Portland Restaurant Republica Is Getting a New Chef
One of Portland’s most acclaimed restaurants is changing things up and bringing in a new chef to lead the kitchen. On Thursday, June 12, Dani Morales, the executive chef at De Noche, will take over at the popular tasting-menu restaurant República. There will be other changes at the Old Town destination, as its prix fixe menu will be pared down from 10 courses to seven, and diners will for the first time in years be able to order from an a la carte menu.
Morales has risen rapidly in the República and Co. restaurant group. In an email, co-owner Angel Medina said that Morales started at the (now closed) bakery Matutina in 2022, then switched over to Lilia Comedor later that year. In 2023, she took over De Noche and took “what was once a concept struggling to find its own identity among the República group and bringing the restaurant and its sister bar Comala to new heights,” Medina said.
“She cooks very much from the heart,” says co-owner Olivia Bartruff. “Her focus is always on making things that are delicious and approachable and that make people happy.” She’s also incredibly skillful. “I remember a moment when she was breaking open uni, and the person delivering it said, ‘I’ve never seen anyone break open uni that quickly. Can I take a video to show all the other chefs in town?’”
De Noche has a masa-focused menu; the team there nixtamalizes corn imported from Mexico. Morales will bring that focus to República, and she’ll also be bringing her birria, a family recipe that some De Noche regulars come for every week, Bartruff says.
Bartruff describes the 10-course tasting menu at República as “a long journey” and a “cerebral experience” for guests. Switching to seven courses will bring the price tag down slightly (to $120), and it will also be a bit more approachable.
The service at República will not change — Bartruff is proud that many guests compliment the servers for their warmth, which is not universal at high-end restaurants. República is also known for the stories that accompany every dish, which connect the food to the history and culture of Mexico. If you order the tasting menu, those stories create a “narrative arc” exploring what Mexican food means. If you order a dish a la carte, you’ll get the story of the dish, but not the whole narrative.
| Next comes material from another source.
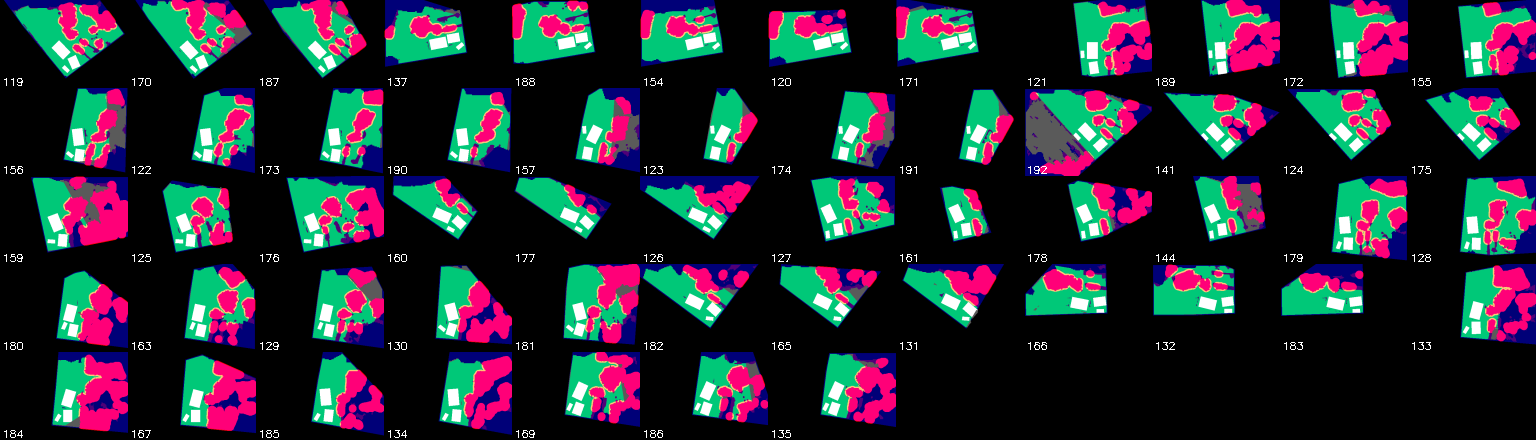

These shifts to República, Bartruff says, may return it to what the restaurant was when it opened in 2020, when it served lunch and the tasting menu was only a part of what it did. “De Noche, in many ways, is similar to what República was at its inception,” she says. “Bringing the chef and some of the ethos of De Noche to República, it will give us the perfect middle ground of where we were and where we’ve come to be.”